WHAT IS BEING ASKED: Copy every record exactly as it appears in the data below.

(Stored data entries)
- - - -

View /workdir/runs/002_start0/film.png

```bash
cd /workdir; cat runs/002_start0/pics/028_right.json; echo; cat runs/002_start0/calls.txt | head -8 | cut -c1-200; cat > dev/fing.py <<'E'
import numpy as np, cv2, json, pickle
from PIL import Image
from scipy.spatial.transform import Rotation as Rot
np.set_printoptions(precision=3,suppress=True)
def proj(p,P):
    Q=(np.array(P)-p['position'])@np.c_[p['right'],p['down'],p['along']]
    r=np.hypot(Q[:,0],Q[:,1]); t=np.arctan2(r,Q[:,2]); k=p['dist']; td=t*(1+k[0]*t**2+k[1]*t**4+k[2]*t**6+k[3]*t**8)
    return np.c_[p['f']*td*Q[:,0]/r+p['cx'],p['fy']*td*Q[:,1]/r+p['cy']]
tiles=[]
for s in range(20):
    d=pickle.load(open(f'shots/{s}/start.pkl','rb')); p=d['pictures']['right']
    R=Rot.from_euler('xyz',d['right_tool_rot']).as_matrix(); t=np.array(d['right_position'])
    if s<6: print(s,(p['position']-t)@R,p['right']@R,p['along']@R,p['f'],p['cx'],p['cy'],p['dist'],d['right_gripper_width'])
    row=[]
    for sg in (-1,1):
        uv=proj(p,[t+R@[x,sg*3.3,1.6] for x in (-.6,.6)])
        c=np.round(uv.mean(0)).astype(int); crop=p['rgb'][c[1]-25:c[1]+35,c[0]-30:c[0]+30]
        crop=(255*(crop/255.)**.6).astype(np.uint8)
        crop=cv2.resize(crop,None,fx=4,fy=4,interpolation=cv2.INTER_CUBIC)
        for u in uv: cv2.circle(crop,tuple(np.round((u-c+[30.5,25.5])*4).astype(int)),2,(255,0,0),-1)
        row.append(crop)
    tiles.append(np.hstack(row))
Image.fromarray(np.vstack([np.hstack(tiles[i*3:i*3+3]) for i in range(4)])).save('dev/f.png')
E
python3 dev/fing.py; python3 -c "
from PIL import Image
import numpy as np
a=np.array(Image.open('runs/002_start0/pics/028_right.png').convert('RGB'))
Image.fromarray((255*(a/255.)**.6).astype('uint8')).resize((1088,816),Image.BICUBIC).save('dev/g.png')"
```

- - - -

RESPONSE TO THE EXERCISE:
View /workdir/runs/002_start0/film.png

```bash
cd /workdir; cat runs/002_start0/pics/028_right.json; echo; cat runs/002_start0/calls.txt | head -8 | cut -c1-200; cat > dev/fing.py <<'E'
import numpy as np, cv2, json, pickle
from PIL import Image
from scipy.spatial.transform import Rotation as Rot
np.set_printoptions(precision=3,suppress=True)
def proj(p,P):
    Q=(np.array(P)-p['position'])@np.c_[p['right'],p['down'],p['along']]
    r=np.hypot(Q[:,0],Q[:,1]); t=np.arctan2(r,Q[:,2]); k=p['dist']; td=t*(1+k[0]*t**2+k[1]*t**4+k[2]*t**6+k[3]*t**8)
    return np.c_[p['f']*td*Q[:,0]/r+p['cx'],p['fy']*td*Q[:,1]/r+p['cy']]
tiles=[]
for s in range(20):
    d=pickle.load(open(f'shots/{s}/start.pkl','rb')); p=d['pictures']['right']
    R=Rot.from_euler('xyz',d['right_tool_rot']).as_matrix(); t=np.array(d['right_position'])
    if s<6: print(s,(p['position']-t)@R,p['right']@R,p['along']@R,p['f'],p['cx'],p['cy'],p['dist'],d['right_gripper_width'])
    row=[]
    for sg in (-1,1):
        uv=proj(p,[t+R@[x,sg*3.3,1.6] for x in (-.6,.6)])
        c=np.round(uv.mean(0)).astype(int); crop=p['rgb'][c[1]-25:c[1]+35,c[0]-30:c[0]+30]
        crop=(255*(crop/255.)**.6).astype(np.uint8)
        crop=cv2.resize(crop,None,fx=4,fy=4,interpolation=cv2.INTER_CUBIC)
        for u in uv: cv2.circle(crop,tuple(np.round((u-c+[30.5,25.5])*4).astype(int)),2,(255,0,0),-1)
        row.append(crop)
    tiles.append(np.hstack(row))
Image.fromarray(np.vstack([np.hstack(tiles[i*3:i*3+3]) for i in range(4)])).save('dev/f.png')
E
python3 dev/fing.py; python3 -c "
from PIL import Image
import numpy as np
a=np.array(Image.open('runs/002_start0/pics/028_right.png').convert('RGB'))
Image.fromarray((255*(a/255.)**.6).astype('uint8')).resize((1088,816),Image.BICUBIC).save('dev/g.png')"
```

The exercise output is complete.